Book Jacket: 'James Laughlin, New Directions, and the Remaking of Ezra Pound' by G. Barnhisel

Gregory Barnhisel

How a distinguished independent publisher shaped the career and reputation of Ezra Pound

Although James Laughlin (1914–1997) came from one of Pittsburgh's leading steel-making families, his passions were literary rather than industrial—he wanted to be a poet. Laughlin was a freshman at Harvard when he traveled to Rapallo, Italy, in 1933 to meet Ezra Pound (1885–1972), and he returned the following year to enroll in the poet's "Ezuversity." Pound dismissed Laughlin's poetic talents, advising the wealthy young man to make himself over into a publisher. Laughlin did just that, founding New Directions Press in 1936.

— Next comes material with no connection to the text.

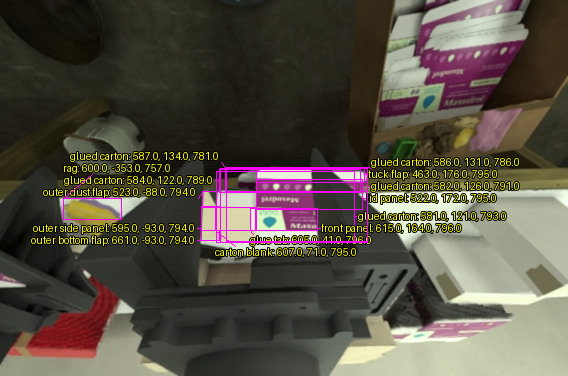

For much of the 1930s prior to World War II, Laughlin and Pound were friends, business associates, collaborators, student and teacher, and even at times son and surrogate father. But Laughlin's investment in Pound—and their friendship—was severely tested by Pound's wartime propaganda broadcasts for Italian state radio, his capture and abortive trial for treason, and his thirteen-year stay as a mental patient in St. Elizabeth's Hospital. Following this scandal and disgrace, the reading public no longer wanted to buy Pound's books, and the critical establishment dismissed him as a Fascist crank.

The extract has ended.